So whenever I leave my computer on idle for a few minutes, something starts writing to my hard drive. It’s the only 4TB hard drive I have, everything else is an SSD.
Whenever I move the mouse, it stops. I left Task Manager open and saw that the disk usage was 100% and read and write speeds are in the 50MBps rate.
I’ve run complete anti-virus scans, tried to see what process is accessing and I don’t see anything that stands out particularly. Maybe it’s the disk defragmentor?
Anyone else have this experience? The only reason I know is because my HDD is loud and I can hear it writing when it’s idle.
But you can check the system monitor (leave it open and don’t move mouse! ) to see what program is causing network or disk I/O. Task Manager sadly has too little information about single processes and is more of an overview than a diagnostics tool.
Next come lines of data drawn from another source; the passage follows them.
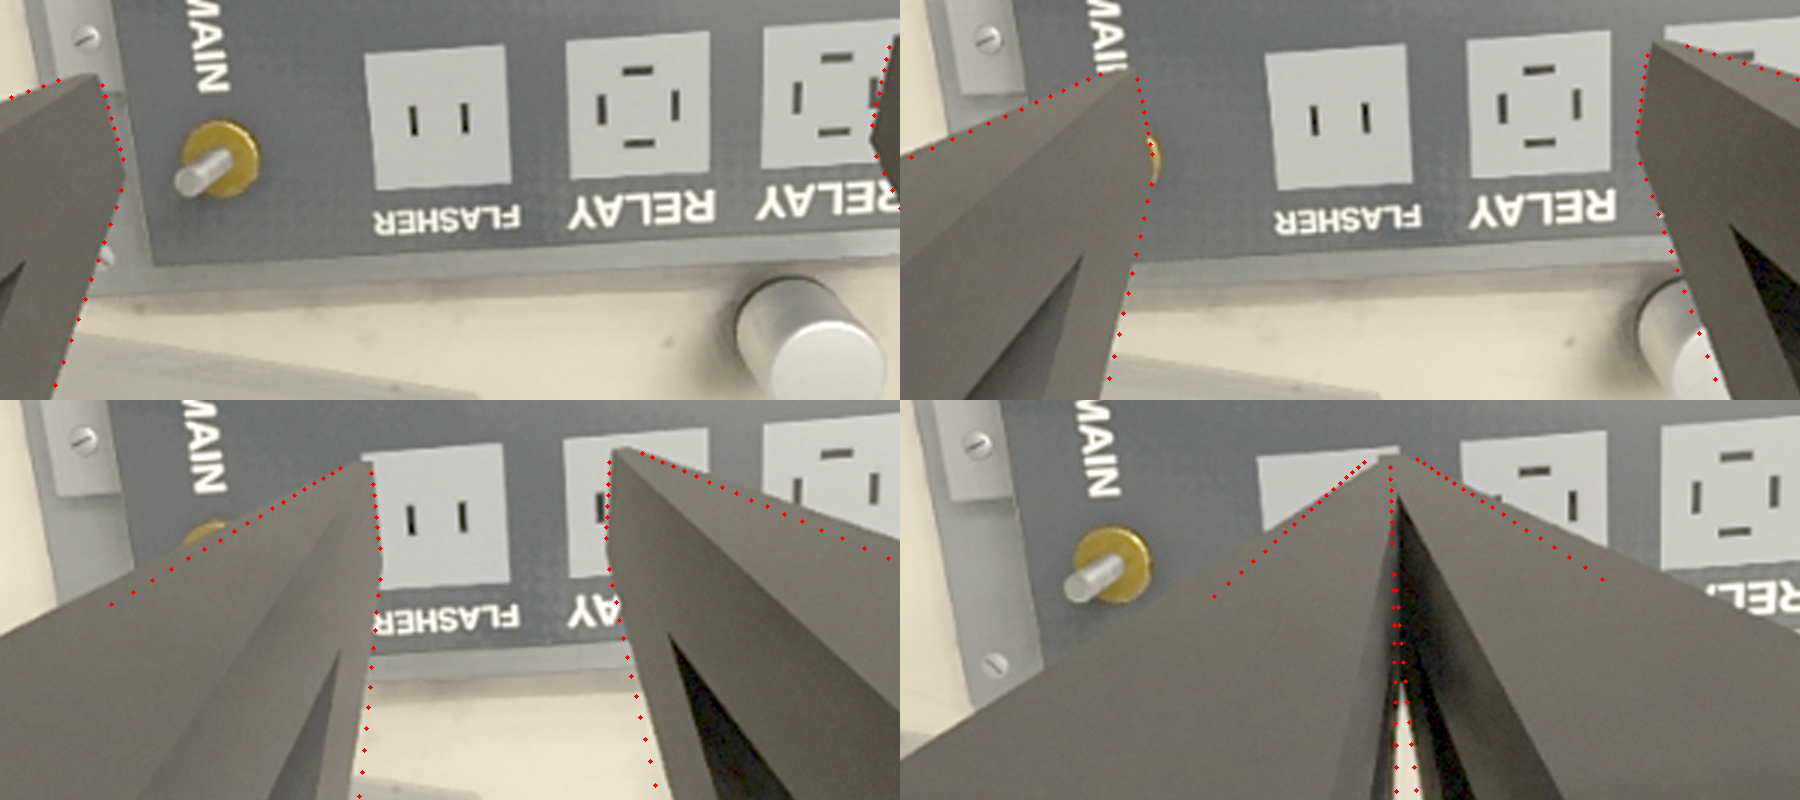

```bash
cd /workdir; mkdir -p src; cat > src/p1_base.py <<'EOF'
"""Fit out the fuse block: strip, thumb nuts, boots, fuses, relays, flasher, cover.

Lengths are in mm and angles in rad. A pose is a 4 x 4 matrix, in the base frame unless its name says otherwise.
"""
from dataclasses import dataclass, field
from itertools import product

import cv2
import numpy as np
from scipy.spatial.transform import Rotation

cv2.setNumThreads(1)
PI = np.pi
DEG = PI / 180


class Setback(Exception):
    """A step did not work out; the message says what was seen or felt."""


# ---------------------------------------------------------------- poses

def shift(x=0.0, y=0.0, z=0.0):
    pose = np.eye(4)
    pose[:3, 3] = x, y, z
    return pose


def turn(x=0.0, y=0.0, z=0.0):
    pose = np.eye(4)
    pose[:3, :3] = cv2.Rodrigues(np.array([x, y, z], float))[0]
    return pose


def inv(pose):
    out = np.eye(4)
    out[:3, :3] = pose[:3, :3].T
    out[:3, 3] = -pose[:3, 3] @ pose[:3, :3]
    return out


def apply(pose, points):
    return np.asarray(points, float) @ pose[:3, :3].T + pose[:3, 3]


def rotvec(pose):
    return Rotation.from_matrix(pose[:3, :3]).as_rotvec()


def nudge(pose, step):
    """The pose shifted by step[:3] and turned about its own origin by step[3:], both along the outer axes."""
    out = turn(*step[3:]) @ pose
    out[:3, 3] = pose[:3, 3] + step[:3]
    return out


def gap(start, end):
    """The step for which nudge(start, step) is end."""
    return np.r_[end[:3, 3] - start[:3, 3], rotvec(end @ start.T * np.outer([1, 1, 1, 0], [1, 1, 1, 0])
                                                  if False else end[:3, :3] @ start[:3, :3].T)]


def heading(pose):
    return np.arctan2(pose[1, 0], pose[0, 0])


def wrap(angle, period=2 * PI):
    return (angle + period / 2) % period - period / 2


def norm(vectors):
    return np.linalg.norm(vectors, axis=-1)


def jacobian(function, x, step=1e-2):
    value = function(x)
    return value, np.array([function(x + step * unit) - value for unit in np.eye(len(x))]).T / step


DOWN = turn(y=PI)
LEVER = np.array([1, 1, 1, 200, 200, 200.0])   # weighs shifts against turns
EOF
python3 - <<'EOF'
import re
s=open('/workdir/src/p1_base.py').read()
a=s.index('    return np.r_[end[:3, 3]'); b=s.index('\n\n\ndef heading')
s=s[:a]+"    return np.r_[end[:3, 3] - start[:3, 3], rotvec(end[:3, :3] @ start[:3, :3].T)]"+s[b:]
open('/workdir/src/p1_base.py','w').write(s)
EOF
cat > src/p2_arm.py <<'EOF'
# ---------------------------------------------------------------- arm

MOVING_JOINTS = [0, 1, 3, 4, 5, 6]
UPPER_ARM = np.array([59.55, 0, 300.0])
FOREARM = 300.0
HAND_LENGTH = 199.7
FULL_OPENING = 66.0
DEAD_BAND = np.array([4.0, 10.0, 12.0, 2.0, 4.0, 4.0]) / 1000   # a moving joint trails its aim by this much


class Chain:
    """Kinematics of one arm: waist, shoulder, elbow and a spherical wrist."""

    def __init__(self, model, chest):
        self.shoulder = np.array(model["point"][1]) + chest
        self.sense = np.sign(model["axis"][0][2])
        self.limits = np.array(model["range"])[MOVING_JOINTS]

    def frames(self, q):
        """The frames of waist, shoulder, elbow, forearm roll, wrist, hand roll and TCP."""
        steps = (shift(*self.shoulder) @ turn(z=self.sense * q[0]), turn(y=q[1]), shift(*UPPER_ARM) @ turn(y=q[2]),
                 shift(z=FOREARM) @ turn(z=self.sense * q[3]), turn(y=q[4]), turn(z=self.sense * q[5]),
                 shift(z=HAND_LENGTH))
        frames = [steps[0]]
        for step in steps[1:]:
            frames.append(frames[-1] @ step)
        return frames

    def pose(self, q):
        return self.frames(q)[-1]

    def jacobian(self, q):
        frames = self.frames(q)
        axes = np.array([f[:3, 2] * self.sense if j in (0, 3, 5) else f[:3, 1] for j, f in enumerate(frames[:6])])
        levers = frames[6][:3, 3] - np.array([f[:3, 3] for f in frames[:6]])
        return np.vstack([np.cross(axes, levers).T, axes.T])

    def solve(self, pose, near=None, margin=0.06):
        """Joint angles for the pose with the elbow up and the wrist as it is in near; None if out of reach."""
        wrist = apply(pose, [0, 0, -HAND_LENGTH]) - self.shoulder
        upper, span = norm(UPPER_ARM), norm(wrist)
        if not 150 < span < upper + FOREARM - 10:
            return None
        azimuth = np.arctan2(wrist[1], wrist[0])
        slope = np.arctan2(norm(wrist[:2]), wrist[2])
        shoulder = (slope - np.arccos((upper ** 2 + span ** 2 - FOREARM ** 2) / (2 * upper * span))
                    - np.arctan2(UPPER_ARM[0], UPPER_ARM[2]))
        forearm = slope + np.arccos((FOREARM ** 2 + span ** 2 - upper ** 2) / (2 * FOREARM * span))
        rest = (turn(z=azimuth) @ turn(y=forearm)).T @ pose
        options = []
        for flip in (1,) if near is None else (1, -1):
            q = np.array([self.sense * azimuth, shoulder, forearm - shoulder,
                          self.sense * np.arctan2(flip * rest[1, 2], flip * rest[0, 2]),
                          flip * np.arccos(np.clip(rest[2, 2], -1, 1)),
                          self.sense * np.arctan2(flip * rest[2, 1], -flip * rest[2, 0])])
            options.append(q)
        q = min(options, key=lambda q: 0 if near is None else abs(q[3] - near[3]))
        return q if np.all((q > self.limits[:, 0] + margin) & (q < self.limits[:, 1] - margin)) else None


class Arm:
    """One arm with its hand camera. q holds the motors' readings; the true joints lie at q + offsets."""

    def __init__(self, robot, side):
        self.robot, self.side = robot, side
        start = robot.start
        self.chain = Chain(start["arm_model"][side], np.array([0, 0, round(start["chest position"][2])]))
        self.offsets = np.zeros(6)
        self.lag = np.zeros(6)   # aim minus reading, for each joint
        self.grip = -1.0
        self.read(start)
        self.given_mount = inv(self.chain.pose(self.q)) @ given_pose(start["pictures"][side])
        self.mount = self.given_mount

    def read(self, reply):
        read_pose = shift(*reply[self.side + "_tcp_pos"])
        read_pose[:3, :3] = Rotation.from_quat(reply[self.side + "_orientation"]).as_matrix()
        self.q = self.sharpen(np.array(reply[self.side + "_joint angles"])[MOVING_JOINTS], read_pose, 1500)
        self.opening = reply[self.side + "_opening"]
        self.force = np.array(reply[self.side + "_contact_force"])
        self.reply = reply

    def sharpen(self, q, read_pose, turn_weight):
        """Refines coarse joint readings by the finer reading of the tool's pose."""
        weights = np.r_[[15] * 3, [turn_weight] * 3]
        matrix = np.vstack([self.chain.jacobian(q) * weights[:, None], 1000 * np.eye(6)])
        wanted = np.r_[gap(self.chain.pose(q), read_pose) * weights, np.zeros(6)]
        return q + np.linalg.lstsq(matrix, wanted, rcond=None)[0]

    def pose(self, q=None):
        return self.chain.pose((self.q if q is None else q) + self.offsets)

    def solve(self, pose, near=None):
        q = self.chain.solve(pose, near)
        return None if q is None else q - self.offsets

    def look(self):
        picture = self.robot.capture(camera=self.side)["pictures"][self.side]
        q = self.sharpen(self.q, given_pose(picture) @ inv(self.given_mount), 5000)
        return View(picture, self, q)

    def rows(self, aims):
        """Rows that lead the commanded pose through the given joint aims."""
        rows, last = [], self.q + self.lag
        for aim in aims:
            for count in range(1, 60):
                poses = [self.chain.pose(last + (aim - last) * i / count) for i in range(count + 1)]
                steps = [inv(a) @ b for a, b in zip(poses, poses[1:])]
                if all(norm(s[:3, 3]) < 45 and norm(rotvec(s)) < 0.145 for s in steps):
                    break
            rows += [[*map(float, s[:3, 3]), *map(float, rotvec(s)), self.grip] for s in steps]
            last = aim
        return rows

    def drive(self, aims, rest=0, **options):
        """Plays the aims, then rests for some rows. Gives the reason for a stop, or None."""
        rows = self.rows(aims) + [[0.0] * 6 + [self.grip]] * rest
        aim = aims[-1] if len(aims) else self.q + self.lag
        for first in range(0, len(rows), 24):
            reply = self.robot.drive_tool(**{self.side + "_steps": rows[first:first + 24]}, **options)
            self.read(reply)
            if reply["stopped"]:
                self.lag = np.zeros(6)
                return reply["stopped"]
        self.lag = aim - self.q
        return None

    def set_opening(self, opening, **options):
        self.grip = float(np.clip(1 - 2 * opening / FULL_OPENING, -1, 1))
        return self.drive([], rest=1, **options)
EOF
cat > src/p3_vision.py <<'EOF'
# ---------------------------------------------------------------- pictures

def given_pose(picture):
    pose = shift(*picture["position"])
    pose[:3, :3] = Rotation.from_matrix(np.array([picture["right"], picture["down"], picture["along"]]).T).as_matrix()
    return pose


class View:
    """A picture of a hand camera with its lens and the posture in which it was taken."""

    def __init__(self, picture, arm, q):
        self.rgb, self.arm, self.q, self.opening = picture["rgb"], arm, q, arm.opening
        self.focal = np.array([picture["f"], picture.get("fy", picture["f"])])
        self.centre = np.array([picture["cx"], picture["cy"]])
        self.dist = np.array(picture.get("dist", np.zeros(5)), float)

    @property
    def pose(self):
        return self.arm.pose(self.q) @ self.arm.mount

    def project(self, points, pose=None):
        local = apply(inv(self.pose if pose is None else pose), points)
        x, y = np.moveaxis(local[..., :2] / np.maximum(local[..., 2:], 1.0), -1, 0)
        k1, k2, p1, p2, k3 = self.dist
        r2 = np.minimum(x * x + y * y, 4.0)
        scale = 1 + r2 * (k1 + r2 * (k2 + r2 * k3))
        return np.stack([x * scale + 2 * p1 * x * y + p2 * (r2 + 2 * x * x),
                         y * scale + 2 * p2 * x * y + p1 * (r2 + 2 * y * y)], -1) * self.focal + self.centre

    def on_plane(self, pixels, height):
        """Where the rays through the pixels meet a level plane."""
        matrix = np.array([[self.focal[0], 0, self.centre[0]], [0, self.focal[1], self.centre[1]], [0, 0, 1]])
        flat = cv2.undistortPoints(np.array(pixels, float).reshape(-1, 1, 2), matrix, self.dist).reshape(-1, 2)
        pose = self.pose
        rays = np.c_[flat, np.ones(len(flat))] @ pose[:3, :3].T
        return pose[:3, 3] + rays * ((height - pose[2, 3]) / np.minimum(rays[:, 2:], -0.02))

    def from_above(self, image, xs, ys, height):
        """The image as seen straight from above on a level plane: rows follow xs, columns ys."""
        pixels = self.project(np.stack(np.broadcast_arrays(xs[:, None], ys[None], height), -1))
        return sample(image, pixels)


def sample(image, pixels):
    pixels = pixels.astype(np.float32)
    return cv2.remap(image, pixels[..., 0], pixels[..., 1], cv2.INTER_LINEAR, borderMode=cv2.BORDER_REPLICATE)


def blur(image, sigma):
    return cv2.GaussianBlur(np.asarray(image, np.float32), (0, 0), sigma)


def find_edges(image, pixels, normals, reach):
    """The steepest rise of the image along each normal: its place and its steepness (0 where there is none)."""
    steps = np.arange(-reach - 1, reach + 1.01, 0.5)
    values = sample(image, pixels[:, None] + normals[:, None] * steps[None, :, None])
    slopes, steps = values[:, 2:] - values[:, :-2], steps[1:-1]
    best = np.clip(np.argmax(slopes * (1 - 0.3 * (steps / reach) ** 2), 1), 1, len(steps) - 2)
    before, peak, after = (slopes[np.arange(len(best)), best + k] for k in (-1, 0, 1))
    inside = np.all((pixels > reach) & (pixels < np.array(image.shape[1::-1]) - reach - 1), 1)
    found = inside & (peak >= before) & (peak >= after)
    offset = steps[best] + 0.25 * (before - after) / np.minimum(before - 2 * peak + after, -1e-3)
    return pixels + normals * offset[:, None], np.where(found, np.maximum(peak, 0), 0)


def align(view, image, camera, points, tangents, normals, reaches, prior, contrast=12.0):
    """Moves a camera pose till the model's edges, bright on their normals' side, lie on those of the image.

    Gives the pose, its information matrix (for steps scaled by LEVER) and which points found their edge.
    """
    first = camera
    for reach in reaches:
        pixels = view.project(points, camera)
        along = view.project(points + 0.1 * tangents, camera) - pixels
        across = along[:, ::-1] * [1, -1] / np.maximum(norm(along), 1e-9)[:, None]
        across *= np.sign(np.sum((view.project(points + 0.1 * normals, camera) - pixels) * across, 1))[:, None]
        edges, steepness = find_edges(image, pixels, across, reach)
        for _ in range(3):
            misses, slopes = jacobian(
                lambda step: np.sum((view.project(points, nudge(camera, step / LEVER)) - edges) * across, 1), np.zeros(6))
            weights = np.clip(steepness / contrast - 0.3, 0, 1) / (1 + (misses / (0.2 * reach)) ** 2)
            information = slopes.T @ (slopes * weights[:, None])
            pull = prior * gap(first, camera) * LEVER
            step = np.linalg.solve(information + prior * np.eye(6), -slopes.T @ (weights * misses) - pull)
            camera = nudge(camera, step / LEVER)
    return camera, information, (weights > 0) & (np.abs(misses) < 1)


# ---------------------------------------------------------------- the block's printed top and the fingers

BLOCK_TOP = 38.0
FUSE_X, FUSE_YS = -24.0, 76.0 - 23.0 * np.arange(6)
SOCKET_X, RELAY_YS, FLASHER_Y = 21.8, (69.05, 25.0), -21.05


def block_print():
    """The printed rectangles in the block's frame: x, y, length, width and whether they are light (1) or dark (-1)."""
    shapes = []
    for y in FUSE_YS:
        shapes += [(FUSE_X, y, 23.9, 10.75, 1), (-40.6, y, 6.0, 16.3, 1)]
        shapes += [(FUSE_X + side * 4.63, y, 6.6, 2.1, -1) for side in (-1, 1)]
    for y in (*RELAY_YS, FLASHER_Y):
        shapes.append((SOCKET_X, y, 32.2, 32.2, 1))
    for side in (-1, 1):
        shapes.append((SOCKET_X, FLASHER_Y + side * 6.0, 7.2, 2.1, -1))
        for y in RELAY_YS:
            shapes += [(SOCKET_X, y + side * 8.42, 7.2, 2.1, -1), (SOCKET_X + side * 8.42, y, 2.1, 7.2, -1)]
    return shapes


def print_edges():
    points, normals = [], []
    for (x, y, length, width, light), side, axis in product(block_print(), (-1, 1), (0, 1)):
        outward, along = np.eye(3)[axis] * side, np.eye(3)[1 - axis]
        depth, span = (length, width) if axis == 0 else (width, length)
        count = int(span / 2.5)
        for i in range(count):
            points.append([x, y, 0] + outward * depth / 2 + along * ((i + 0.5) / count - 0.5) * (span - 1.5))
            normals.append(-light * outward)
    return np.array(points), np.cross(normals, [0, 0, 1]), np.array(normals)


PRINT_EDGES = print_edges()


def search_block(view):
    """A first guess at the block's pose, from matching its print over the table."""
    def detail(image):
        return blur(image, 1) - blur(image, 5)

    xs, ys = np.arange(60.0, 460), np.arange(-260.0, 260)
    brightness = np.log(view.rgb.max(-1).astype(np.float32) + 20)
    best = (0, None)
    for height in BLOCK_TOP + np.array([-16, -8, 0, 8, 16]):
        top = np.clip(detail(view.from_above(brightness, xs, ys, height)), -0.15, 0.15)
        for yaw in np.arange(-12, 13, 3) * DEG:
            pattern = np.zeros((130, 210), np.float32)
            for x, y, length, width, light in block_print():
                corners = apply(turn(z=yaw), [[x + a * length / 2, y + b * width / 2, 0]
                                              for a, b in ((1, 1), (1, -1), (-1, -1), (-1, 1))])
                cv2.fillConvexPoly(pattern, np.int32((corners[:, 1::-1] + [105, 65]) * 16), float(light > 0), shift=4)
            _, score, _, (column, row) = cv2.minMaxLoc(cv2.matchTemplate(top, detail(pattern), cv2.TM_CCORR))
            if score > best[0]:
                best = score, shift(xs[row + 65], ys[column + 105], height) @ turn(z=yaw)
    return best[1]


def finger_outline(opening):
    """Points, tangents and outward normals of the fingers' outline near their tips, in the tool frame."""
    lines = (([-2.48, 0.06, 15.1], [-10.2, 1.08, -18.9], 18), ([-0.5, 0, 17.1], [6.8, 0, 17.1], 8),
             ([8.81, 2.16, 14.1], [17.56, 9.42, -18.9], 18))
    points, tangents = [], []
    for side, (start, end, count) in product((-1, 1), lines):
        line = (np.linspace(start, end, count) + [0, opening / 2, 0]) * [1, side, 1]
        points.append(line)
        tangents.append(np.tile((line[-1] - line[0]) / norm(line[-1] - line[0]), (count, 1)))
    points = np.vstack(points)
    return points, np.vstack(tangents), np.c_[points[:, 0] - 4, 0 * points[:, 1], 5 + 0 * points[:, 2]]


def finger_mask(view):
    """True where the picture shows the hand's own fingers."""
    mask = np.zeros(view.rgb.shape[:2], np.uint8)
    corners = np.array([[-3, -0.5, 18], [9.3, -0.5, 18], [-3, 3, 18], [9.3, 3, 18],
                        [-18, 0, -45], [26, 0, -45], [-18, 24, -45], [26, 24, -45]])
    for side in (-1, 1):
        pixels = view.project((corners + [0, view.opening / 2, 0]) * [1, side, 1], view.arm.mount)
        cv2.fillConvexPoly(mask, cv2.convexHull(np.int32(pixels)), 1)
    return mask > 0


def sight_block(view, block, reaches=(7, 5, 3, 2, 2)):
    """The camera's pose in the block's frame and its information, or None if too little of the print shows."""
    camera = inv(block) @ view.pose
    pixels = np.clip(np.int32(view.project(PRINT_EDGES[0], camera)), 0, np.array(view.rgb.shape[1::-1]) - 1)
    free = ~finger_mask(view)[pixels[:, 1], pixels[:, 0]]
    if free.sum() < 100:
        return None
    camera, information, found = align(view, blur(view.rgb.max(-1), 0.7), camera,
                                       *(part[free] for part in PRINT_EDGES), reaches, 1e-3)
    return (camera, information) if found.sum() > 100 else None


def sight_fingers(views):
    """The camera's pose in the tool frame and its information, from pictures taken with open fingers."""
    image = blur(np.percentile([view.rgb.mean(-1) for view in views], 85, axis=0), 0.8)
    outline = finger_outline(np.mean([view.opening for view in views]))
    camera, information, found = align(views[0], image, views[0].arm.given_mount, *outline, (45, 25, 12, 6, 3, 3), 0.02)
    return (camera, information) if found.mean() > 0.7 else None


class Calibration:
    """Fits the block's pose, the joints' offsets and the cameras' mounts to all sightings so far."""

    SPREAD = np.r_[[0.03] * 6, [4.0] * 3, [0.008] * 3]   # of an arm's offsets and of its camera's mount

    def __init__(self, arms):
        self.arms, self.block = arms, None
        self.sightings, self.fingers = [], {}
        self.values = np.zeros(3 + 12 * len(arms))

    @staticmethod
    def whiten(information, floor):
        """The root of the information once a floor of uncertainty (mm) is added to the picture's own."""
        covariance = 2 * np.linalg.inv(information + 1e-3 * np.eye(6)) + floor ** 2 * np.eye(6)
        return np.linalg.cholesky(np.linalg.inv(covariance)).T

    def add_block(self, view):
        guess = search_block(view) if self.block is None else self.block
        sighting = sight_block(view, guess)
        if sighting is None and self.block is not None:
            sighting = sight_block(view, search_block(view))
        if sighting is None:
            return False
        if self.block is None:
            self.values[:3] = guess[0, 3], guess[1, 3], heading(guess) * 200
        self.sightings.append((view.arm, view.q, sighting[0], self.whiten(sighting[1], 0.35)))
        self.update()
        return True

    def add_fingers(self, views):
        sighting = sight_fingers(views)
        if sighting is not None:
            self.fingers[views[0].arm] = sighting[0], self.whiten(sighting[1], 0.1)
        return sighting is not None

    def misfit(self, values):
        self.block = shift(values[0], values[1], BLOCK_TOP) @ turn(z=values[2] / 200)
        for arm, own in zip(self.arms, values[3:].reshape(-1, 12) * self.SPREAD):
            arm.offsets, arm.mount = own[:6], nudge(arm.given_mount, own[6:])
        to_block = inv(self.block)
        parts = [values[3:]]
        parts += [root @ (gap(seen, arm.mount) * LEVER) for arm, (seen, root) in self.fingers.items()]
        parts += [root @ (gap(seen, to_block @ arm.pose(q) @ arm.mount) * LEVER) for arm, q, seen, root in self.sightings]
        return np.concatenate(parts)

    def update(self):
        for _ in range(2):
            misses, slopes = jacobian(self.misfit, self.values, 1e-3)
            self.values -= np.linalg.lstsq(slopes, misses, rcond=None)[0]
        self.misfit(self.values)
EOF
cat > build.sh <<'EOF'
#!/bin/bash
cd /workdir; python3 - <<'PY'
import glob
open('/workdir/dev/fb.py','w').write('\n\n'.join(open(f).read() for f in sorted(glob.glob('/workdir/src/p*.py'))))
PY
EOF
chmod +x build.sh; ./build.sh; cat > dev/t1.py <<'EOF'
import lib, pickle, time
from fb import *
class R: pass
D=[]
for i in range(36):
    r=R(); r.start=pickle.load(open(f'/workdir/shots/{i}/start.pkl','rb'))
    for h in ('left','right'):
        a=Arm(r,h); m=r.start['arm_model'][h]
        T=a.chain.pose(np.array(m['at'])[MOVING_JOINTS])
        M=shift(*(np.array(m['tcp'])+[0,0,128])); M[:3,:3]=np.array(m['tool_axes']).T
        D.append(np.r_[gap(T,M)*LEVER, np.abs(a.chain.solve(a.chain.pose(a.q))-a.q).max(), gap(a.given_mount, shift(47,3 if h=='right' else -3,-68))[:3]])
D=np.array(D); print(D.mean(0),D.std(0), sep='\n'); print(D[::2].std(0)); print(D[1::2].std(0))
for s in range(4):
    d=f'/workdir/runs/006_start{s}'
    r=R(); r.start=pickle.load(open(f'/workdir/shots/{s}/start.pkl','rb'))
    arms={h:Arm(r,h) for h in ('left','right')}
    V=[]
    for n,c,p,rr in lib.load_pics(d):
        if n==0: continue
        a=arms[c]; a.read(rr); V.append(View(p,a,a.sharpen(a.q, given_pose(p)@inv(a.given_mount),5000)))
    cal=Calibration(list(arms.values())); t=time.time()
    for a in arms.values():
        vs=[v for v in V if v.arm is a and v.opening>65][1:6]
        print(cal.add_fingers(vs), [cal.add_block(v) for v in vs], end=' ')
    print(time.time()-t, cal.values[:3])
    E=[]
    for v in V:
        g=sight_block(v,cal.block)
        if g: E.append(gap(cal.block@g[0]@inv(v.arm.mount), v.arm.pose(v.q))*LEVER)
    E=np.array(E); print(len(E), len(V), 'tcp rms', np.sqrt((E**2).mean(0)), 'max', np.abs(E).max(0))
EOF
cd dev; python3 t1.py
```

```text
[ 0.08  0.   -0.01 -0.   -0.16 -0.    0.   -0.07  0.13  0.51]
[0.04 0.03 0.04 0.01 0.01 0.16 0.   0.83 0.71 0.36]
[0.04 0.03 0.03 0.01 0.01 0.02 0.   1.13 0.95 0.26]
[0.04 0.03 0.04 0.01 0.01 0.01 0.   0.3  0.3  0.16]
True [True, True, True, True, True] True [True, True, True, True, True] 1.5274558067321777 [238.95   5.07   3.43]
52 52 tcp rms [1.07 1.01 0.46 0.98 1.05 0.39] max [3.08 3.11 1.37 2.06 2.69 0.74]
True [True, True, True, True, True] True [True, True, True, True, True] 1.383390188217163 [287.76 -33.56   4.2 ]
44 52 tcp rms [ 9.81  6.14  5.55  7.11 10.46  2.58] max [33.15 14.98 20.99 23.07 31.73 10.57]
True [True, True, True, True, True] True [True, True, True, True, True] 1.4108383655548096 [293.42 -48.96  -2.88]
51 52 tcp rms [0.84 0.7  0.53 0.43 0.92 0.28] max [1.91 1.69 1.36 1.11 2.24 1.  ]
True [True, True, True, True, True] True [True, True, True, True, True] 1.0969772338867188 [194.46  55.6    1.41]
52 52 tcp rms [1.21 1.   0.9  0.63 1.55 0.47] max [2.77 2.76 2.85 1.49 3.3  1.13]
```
If you really want to track down what process is generating the disk activity you can use Resource Monitor as @Exard3k suggested. Choose the Disk tab and then sort the Disk Activity pane by “Total (B/sec)” so you’ll see the most active process on top. Also expand both the ‘Image’ and ‘File’ columns as you will probably need both of them to make sense of what the process is actually doing.
There are 2 services that I disable on any windows install. SYSMAIN and “Connected User Experience and Telemetry”. Both of those will peg a HDD at 100% for no reason and neither are required to run Windows properly.
go here download the suite and run diskmon it will tell you which files are being read and written to.
this is a good little toolbox for monitoring most things on your system. so check em out
Did you find a solution?
I installed a new SDD as C: and moved my HDD to F: and haven’t touched the HDD since the change.
Every now and then something reads/writes the HDD noisily.
I’ve turned Defender and telemetry off and limited indexing to C: programs
Paging (swapfile) is to the SSD.
I have no scheduled defrag.
While the HDD was being aggressively read, I opened perfmon /res to monitor which processes were using the drive. Answer: Not one.
So Windows has a process which reads a drive without logging it.
Reason I went to SSD was because my son opened a Microsoft account to play Sea of Thieves and when I switched back to local account, the PC started taking 5-7 minutes of sitting silently during the logon screen.
Which made me wonder if it was trying to connect to Microsoft even though I was on local.